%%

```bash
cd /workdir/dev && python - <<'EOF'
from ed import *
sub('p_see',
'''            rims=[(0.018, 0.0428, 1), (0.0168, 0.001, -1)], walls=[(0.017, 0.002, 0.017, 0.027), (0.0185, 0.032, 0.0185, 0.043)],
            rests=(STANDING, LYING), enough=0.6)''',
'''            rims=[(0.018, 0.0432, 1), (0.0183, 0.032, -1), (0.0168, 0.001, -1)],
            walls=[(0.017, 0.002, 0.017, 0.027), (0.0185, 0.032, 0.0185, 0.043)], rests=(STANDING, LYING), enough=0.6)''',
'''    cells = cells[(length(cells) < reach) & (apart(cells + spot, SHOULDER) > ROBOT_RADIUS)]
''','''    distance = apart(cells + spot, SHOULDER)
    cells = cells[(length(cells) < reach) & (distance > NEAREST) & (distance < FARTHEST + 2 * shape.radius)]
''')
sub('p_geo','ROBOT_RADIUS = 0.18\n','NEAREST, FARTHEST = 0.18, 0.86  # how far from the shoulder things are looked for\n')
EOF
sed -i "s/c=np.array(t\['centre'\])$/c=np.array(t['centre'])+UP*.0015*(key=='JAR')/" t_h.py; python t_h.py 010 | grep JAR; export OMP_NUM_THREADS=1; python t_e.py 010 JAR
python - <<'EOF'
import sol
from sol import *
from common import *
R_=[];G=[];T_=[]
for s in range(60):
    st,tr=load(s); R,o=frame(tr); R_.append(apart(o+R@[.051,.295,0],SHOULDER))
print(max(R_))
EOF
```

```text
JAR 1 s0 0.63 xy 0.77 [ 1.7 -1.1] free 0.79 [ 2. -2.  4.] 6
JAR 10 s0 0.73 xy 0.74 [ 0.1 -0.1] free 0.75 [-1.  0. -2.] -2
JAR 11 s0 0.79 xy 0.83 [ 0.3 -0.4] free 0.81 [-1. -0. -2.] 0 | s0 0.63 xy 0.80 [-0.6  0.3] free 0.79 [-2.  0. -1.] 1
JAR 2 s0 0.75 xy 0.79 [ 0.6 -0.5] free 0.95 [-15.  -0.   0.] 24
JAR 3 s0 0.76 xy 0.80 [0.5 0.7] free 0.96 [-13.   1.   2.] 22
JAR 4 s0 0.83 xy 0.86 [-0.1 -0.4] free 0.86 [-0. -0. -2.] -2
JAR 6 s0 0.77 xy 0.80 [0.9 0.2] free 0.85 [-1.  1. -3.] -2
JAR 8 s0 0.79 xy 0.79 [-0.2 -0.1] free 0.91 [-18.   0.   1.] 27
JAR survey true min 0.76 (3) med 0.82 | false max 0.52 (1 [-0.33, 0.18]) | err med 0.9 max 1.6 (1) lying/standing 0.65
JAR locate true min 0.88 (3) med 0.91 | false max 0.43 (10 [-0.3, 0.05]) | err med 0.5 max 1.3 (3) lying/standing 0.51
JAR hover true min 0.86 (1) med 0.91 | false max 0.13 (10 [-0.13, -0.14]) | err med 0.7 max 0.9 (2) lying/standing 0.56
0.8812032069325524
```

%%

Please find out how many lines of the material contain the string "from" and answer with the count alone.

4